Even more incriminating is documentary footage captured moments after the assassination. It shows a person fitting Butler’s description forcing his way through a crowd to get a look at Malcolm X’s body as it is taken to the hospital across the street from the Audubon.

 


 

 


The footage also shows a tall, bearded black man fighting to free Hagan from the clutches of the police and eyewitnesses. This man was later identified as William Bradley of the Newark mosque.

   In an affidavit signed in 1977, Hagan swore that neither Butler nor Johnson were involved in the assassination. Instead, he claimed that an individual named Leon Davis was one of the shooters who used a handgun. He also claimed that a “Ben Thomas” and a “Wilbur McKinley” also participated along with William Bradley.

 

https://en.wikisource.org/wiki/Hayer_affidavits

  

   A document from Johnson’s hospital records show that he was visited by the following NOI members from New Jersey  between August 1964 and December 1965:

·                     Earl Davis, 166 Wells Street in Paterson, New Jersey.

·                     Leon 3X Davis, 166 Wells Street, Paterson.

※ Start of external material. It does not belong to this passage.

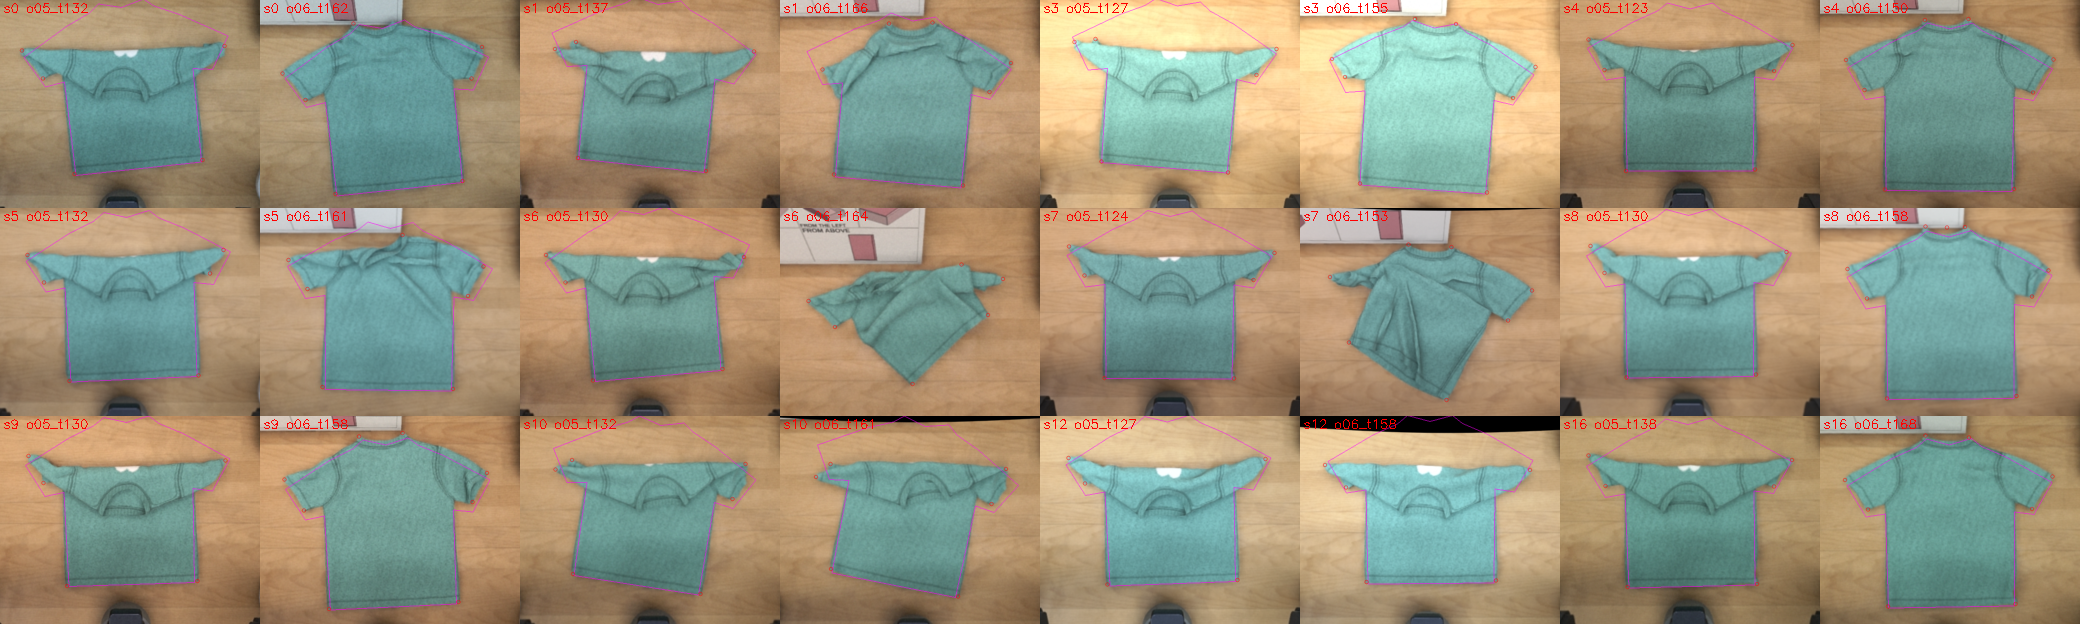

·                     James 3X McGregor (Shabazz), Newark minister.

·                     Captain John 3X Nash, Newark mosque.

·                     Edwina X McCallum, Newark mosque.

·                     Benjamin 2X Thomas, 288 Hamilton Avenue, Paterson.

·                     Willard X McQueen [Wilbur McKinley], 246 So. Orange Avenue, Newark.


Four people implicated by Hagan and other reliable sources on the assassination also visited Johnson. As such, Hagan's trial testimony and his subsequent affidavits are riddled with fabrications and half-truths. Butler’s attempt to receive exoneration (after which he could file a lawsuit seeking millions) has been championed by the Innocence Project and others, who clearly have not examined the evidence closely.